Il livello del giudizio politico denota la capacità di elaborare giudizi veri all’interno dei problemi propri dei fondamentali ambiti della vita civile e politica. Veri significa adeguati alla realtà umana ed in grado di compiere il passaggio alla “città della persona”.

Il livello della condotta è l’educazione a quelle attitudini di cui ho parlato sopra.

La Scuola che oggi si apre si pone al primo livello di preparazione: è educazione al giudizio politico .

  Nella stesura di questo punto ho trovato aiuto e ispirazione in A. Verza, La neutralità impossibile. A. Giuffrè ed., Milano 2000.
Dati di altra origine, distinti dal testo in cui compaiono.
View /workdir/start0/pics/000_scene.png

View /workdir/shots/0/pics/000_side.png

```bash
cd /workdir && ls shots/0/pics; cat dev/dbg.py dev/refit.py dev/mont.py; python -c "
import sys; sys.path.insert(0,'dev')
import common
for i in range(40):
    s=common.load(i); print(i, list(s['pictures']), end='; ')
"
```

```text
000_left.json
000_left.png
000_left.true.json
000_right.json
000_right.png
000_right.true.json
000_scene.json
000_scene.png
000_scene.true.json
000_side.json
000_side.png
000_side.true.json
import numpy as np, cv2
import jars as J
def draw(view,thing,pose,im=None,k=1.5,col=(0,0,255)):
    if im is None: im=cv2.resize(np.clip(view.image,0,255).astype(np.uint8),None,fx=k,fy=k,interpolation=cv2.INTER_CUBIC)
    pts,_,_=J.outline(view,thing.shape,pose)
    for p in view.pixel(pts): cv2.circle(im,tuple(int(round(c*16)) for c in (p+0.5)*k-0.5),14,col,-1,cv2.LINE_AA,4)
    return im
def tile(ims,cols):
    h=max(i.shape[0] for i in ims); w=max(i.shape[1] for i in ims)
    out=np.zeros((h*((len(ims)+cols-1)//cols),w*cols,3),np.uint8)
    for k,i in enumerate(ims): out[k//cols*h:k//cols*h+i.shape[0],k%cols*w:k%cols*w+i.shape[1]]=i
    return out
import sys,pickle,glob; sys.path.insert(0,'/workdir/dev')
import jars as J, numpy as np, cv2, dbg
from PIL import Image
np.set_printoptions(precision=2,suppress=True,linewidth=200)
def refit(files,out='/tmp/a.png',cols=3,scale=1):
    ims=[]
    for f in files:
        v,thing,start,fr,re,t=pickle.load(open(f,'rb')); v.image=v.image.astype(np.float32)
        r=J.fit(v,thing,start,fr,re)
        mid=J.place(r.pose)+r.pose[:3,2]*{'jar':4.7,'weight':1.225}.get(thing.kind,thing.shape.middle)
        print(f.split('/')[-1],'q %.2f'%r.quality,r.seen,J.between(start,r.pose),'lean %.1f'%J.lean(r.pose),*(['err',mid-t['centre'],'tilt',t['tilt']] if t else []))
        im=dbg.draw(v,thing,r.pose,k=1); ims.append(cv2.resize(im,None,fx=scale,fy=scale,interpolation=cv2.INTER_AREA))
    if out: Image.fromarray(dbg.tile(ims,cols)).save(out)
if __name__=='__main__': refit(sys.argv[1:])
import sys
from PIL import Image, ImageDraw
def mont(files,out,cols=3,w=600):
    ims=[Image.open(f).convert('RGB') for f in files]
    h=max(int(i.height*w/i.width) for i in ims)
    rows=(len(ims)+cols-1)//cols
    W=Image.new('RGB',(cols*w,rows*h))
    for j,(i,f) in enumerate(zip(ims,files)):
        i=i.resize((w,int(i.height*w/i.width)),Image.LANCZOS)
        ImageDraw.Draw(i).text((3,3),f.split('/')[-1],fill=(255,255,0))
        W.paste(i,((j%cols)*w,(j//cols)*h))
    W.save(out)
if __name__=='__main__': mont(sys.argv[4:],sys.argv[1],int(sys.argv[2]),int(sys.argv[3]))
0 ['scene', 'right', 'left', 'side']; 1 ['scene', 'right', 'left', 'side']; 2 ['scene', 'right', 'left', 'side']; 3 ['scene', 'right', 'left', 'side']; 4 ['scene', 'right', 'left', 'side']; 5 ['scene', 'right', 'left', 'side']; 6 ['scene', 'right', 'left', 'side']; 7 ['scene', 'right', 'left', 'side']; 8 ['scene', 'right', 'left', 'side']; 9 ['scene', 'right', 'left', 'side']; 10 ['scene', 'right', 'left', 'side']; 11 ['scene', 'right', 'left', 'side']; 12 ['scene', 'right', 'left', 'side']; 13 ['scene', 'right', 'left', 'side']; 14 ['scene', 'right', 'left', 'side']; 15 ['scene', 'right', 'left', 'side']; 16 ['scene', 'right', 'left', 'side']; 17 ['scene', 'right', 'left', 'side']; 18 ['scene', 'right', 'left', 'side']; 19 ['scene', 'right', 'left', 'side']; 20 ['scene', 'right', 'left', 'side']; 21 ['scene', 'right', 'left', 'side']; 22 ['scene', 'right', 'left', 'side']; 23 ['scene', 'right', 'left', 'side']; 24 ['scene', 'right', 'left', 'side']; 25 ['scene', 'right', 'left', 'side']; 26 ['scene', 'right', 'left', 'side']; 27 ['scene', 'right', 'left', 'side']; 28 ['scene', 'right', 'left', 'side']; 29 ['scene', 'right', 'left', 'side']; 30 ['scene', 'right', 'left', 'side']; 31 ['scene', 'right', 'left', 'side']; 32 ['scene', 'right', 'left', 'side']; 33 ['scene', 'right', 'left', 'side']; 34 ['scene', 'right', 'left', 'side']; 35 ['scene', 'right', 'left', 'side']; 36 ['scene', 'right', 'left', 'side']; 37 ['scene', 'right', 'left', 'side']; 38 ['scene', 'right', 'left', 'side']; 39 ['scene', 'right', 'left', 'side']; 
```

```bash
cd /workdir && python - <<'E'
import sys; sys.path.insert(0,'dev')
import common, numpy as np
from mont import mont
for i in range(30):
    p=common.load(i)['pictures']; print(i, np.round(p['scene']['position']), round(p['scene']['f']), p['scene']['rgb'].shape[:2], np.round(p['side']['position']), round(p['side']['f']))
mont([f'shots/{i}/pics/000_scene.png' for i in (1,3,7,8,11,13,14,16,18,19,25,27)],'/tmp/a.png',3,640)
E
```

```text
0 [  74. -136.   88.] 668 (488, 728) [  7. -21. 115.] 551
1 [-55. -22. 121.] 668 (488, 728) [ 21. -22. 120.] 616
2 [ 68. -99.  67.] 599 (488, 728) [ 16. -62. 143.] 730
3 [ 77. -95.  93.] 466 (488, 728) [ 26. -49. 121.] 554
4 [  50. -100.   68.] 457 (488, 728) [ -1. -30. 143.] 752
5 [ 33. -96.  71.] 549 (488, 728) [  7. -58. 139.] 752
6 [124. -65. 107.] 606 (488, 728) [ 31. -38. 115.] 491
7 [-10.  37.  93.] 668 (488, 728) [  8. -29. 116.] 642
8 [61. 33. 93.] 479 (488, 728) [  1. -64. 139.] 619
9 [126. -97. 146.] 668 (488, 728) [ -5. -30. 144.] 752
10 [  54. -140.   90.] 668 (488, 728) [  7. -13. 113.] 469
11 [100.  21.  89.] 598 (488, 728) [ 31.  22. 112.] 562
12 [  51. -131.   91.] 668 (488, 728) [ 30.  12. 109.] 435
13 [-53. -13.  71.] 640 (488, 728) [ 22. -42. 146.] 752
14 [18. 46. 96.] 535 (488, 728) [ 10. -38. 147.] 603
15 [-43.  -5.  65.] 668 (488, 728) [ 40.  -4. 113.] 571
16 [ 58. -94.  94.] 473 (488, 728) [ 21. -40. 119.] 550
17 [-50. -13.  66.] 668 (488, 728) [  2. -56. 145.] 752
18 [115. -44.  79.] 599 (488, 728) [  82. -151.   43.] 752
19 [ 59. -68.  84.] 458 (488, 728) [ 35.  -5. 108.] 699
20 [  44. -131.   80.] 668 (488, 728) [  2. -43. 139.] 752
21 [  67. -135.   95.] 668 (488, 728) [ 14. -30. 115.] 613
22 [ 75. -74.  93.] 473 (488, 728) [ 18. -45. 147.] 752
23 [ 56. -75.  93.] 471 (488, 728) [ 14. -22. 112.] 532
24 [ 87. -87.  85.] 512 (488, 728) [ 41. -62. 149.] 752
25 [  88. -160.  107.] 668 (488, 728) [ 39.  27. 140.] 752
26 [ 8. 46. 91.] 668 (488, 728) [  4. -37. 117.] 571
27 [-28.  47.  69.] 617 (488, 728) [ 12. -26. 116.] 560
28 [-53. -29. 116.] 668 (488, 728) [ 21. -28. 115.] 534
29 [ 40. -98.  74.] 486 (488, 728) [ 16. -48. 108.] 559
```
  Anche quando non è detto, si intende sempre parlare in questo contesto sia dei singoli sia delle comunità.

Al riguardo si può vedere Vita e Pensiero (LXXXVIII), 2005, 5 (settembre-ottobre), pag. 69-86 e la risposta a D. Antiseri di “Melisso” in www.chiesaespressonline.it.

Per «capitale sociale» intendo” la trama di relazioni fiduciarie fondate sul principio di reciprocità, il cui fine specifico è la fraternità”, praticando il principio di sussidiarietà in tutto il suo significato.

Così inteso, il «capitale sociale» è nutrito dalle concezioni etiche ed antropologiche presenti nella società e dal loro confronto aperto [S. Zamagni].

Desumo e sviluppo il concetto di “partecipazione” dalla filosofia sociale di K. Woitila, quale si trova già compiutamente esposta in Persona e atto. Parte quarta [vedi l’ed. italiana Rusconi libri, Milano 1999, pag. 611-693].